Here Moore talks, with no apparent irony, about how liberals think “things were better in the past than they are now”:

There’s one more teachable moment from our three days in the dark. So many Americans—spoon-fed by a “go green” education system and media—live under the delusion that things were better in the past than they are now. Sure the economy is bad, but all we had to do is live for 72 hours without AC, TV, a dishwasher, a hair dryer and Google to appreciate how much progress has been made in the past 20, 30, and 50 years. Today a larger percentage of poor people have access to air conditioning than the average middle-class family did in 1960.

Finally, he says that if fossil fuel-driven climate change turns out to be real, we can just burn more fossil fuel to power as-yet-unknown technology to cool things back down.

Perhaps a really, really Big Ass Fan?

(disclosure: My wife works in industrial energy efficiency)

— Speaking of the WSJ editorial board, The New York Times reports on the backstory behind Rupert Murdoch’s Twitter shots at Mitt Romney (emphasis mine):

They have met only a handful of times. Their lukewarm feelings toward each other stem from their encounter at a meeting of The Journal editorial board in 2007, when Mr. Romney visited to pitch himself as the most capable conservative candidate about two months before the Iowa caucuses.
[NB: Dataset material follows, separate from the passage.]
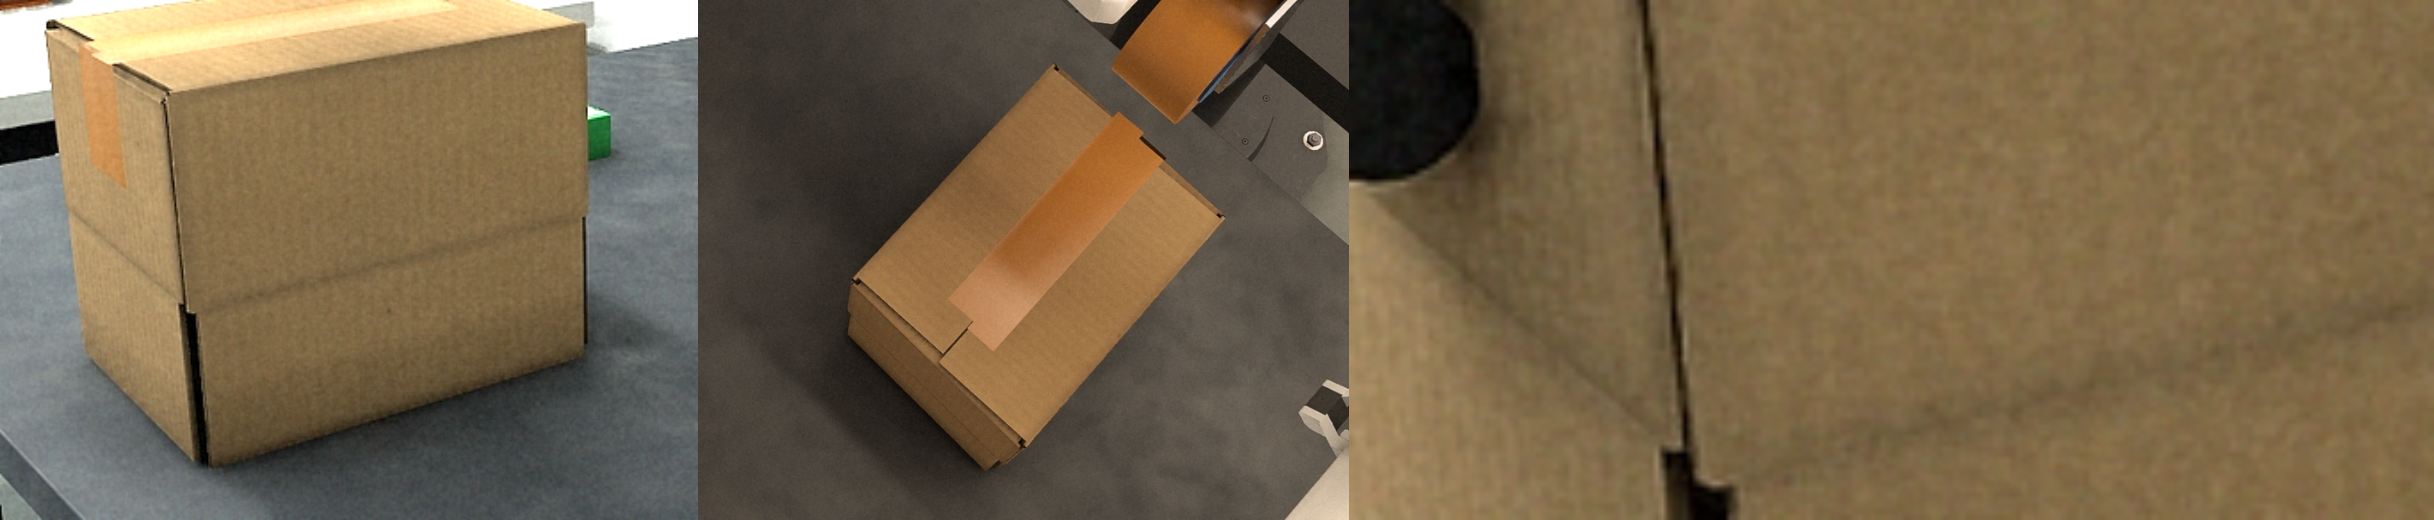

Romney and Journal staff members who attended said that despite being deeply prepared and animated — particularly on his love for data crunching — Mr. Romney failed to connect with either Mr. Murdoch or The Journal’s editorial page editor, Paul A. Gigot. Instead of articulating a clear and consistent conservative philosophy, he dwelled on organizational charts and executive management, areas of expertise that made him a multimillionaire as the head of his private equity firm, Bain Capital.

At one point, Mr. Romney declared that “I would probably bring in McKinsey,” the management consulting firm, to help him set up his presidential cabinet, a comment that seemed to startle the editors and left Mr. Murdoch visibly taken aback.

Rupert’s not so fond of the consultant types. For that matter, few are.

— Bloomberg News has a good story on how taxpayers subsidize Chesapeake Energy’s profits and executive compensation. The beleaguered company has made $5.5 billion over its history but has paid out just $53 million in taxes. That’s a tax rate of less than 1 percent.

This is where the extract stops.